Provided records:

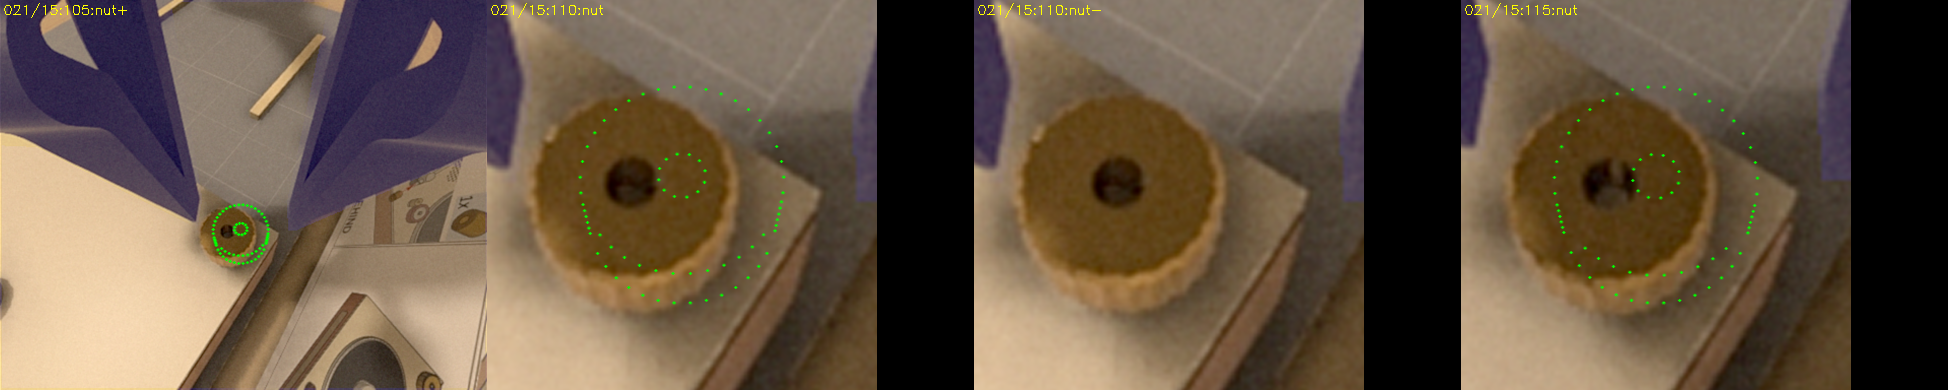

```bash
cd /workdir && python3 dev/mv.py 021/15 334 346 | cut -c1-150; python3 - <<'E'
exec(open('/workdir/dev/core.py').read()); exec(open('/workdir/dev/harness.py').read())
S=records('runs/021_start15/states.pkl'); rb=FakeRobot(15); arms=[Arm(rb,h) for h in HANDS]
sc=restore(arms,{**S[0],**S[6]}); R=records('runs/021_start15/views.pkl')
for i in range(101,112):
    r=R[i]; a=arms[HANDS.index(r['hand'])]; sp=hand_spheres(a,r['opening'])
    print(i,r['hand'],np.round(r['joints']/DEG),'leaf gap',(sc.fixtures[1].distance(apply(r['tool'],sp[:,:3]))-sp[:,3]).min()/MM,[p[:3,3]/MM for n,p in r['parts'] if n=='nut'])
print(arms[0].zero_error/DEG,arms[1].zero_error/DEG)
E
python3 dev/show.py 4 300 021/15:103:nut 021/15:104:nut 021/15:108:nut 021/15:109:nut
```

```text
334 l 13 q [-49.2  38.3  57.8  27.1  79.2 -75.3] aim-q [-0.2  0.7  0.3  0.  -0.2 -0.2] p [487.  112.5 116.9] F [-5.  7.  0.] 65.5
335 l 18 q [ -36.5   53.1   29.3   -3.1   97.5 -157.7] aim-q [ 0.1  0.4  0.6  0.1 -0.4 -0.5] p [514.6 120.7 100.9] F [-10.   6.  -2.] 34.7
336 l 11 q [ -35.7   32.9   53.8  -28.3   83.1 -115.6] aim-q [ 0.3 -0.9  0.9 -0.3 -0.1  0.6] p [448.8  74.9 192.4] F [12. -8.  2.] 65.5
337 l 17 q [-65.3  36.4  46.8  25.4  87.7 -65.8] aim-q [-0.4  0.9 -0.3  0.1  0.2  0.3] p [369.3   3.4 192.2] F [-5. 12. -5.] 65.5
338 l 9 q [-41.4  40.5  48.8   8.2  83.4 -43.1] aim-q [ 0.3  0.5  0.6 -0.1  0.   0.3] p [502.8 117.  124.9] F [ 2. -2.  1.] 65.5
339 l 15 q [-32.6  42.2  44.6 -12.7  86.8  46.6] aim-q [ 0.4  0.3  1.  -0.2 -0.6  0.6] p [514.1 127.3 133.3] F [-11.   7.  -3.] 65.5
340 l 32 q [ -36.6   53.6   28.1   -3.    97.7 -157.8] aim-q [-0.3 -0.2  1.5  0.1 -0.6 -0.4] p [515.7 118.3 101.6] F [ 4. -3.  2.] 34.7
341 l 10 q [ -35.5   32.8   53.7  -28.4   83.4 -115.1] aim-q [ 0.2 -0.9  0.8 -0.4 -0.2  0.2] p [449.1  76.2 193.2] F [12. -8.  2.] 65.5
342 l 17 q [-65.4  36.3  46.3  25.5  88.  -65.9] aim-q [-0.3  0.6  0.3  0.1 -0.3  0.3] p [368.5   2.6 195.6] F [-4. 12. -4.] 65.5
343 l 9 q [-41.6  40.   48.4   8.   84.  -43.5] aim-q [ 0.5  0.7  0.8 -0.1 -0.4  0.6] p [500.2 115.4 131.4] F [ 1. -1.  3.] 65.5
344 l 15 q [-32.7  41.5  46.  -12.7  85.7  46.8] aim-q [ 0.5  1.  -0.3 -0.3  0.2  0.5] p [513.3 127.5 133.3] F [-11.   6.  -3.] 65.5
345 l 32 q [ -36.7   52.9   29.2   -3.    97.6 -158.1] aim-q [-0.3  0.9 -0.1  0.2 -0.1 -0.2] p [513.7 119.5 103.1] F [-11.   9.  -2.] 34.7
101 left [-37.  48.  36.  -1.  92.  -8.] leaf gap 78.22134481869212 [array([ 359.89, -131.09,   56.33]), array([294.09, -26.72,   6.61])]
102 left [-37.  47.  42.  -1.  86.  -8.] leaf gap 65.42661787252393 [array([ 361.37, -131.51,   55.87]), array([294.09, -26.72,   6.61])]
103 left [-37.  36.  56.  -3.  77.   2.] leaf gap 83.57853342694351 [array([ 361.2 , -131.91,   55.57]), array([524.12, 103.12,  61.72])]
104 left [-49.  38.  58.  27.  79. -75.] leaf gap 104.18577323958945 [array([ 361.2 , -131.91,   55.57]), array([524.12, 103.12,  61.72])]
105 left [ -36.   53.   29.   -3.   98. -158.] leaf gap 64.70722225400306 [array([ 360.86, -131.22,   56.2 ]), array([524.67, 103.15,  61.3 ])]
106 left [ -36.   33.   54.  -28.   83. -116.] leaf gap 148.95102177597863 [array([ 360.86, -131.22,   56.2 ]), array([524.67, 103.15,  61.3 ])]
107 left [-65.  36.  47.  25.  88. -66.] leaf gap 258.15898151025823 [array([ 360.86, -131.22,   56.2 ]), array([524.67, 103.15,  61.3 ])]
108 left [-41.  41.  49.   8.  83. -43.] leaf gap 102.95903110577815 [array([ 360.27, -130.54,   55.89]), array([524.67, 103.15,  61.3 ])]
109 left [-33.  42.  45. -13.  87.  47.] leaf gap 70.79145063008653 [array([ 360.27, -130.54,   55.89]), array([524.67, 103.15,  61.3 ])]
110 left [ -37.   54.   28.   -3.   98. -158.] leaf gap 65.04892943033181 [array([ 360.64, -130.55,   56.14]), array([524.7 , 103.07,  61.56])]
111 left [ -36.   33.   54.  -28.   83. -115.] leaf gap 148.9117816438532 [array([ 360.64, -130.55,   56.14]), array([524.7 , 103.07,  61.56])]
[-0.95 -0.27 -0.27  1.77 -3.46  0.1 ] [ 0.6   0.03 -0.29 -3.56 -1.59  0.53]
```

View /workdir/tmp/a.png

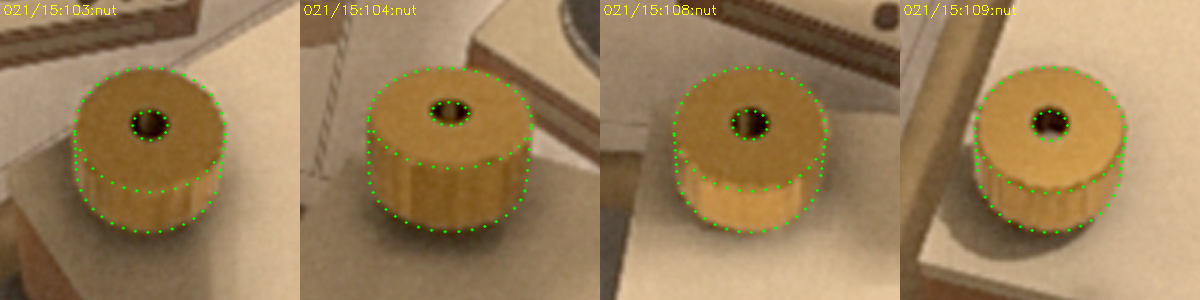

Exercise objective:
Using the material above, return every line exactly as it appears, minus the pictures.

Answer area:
```bash
cd /workdir && python3 dev/mv.py 021/15 334 346 | cut -c1-150; python3 - <<'E'
exec(open('/workdir/dev/core.py').read()); exec(open('/workdir/dev/harness.py').read())
S=records('runs/021_start15/states.pkl'); rb=FakeRobot(15); arms=[Arm(rb,h) for h in HANDS]
sc=restore(arms,{**S[0],**S[6]}); R=records('runs/021_start15/views.pkl')
for i in range(101,112):
    r=R[i]; a=arms[HANDS.index(r['hand'])]; sp=hand_spheres(a,r['opening'])
    print(i,r['hand'],np.round(r['joints']/DEG),'leaf gap',(sc.fixtures[1].distance(apply(r['tool'],sp[:,:3]))-sp[:,3]).min()/MM,[p[:3,3]/MM for n,p in r['parts'] if n=='nut'])
print(arms[0].zero_error/DEG,arms[1].zero_error/DEG)
E
python3 dev/show.py 4 300 021/15:103:nut 021/15:104:nut 021/15:108:nut 021/15:109:nut
```

```text
334 l 13 q [-49.2  38.3  57.8  27.1  79.2 -75.3] aim-q [-0.2  0.7  0.3  0.  -0.2 -0.2] p [487.  112.5 116.9] F [-5.  7.  0.] 65.5
335 l 18 q [ -36.5   53.1   29.3   -3.1   97.5 -157.7] aim-q [ 0.1  0.4  0.6  0.1 -0.4 -0.5] p [514.6 120.7 100.9] F [-10.   6.  -2.] 34.7
336 l 11 q [ -35.7   32.9   53.8  -28.3   83.1 -115.6] aim-q [ 0.3 -0.9  0.9 -0.3 -0.1  0.6] p [448.8  74.9 192.4] F [12. -8.  2.] 65.5
337 l 17 q [-65.3  36.4  46.8  25.4  87.7 -65.8] aim-q [-0.4  0.9 -0.3  0.1  0.2  0.3] p [369.3   3.4 192.2] F [-5. 12. -5.] 65.5
338 l 9 q [-41.4  40.5  48.8   8.2  83.4 -43.1] aim-q [ 0.3  0.5  0.6 -0.1  0.   0.3] p [502.8 117.  124.9] F [ 2. -2.  1.] 65.5
339 l 15 q [-32.6  42.2  44.6 -12.7  86.8  46.6] aim-q [ 0.4  0.3  1.  -0.2 -0.6  0.6] p [514.1 127.3 133.3] F [-11.   7.  -3.] 65.5
340 l 32 q [ -36.6   53.6   28.1   -3.    97.7 -157.8] aim-q [-0.3 -0.2  1.5  0.1 -0.6 -0.4] p [515.7 118.3 101.6] F [ 4. -3.  2.] 34.7
341 l 10 q [ -35.5   32.8   53.7  -28.4   83.4 -115.1] aim-q [ 0.2 -0.9  0.8 -0.4 -0.2  0.2] p [449.1  76.2 193.2] F [12. -8.  2.] 65.5
342 l 17 q [-65.4  36.3  46.3  25.5  88.  -65.9] aim-q [-0.3  0.6  0.3  0.1 -0.3  0.3] p [368.5   2.6 195.6] F [-4. 12. -4.] 65.5
343 l 9 q [-41.6  40.   48.4   8.   84.  -43.5] aim-q [ 0.5  0.7  0.8 -0.1 -0.4  0.6] p [500.2 115.4 131.4] F [ 1. -1.  3.] 65.5
344 l 15 q [-32.7  41.5  46.  -12.7  85.7  46.8] aim-q [ 0.5  1.  -0.3 -0.3  0.2  0.5] p [513.3 127.5 133.3] F [-11.   6.  -3.] 65.5
345 l 32 q [ -36.7   52.9   29.2   -3.    97.6 -158.1] aim-q [-0.3  0.9 -0.1  0.2 -0.1 -0.2] p [513.7 119.5 103.1] F [-11.   9.  -2.] 34.7
101 left [-37.  48.  36.  -1.  92.  -8.] leaf gap 78.22134481869212 [array([ 359.89, -131.09,   56.33]), array([294.09, -26.72,   6.61])]
102 left [-37.  47.  42.  -1.  86.  -8.] leaf gap 65.42661787252393 [array([ 361.37, -131.51,   55.87]), array([294.09, -26.72,   6.61])]
103 left [-37.  36.  56.  -3.  77.   2.] leaf gap 83.57853342694351 [array([ 361.2 , -131.91,   55.57]), array([524.12, 103.12,  61.72])]
104 left [-49.  38.  58.  27.  79. -75.] leaf gap 104.18577323958945 [array([ 361.2 , -131.91,   55.57]), array([524.12, 103.12,  61.72])]
105 left [ -36.   53.   29.   -3.   98. -158.] leaf gap 64.70722225400306 [array([ 360.86, -131.22,   56.2 ]), array([524.67, 103.15,  61.3 ])]
106 left [ -36.   33.   54.  -28.   83. -116.] leaf gap 148.95102177597863 [array([ 360.86, -131.22,   56.2 ]), array([524.67, 103.15,  61.3 ])]
107 left [-65.  36.  47.  25.  88. -66.] leaf gap 258.15898151025823 [array([ 360.86, -131.22,   56.2 ]), array([524.67, 103.15,  61.3 ])]
108 left [-41.  41.  49.   8.  83. -43.] leaf gap 102.95903110577815 [array([ 360.27, -130.54,   55.89]), array([524.67, 103.15,  61.3 ])]
109 left [-33.  42.  45. -13.  87.  47.] leaf gap 70.79145063008653 [array([ 360.27, -130.54,   55.89]), array([524.67, 103.15,  61.3 ])]
110 left [ -37.   54.   28.   -3.   98. -158.] leaf gap 65.04892943033181 [array([ 360.64, -130.55,   56.14]), array([524.7 , 103.07,  61.56])]
111 left [ -36.   33.   54.  -28.   83. -115.] leaf gap 148.9117816438532 [array([ 360.64, -130.55,   56.14]), array([524.7 , 103.07,  61.56])]
[-0.95 -0.27 -0.27  1.77 -3.46  0.1 ] [ 0.6   0.03 -0.29 -3.56 -1.59  0.53]
```

View /workdir/tmp/a.png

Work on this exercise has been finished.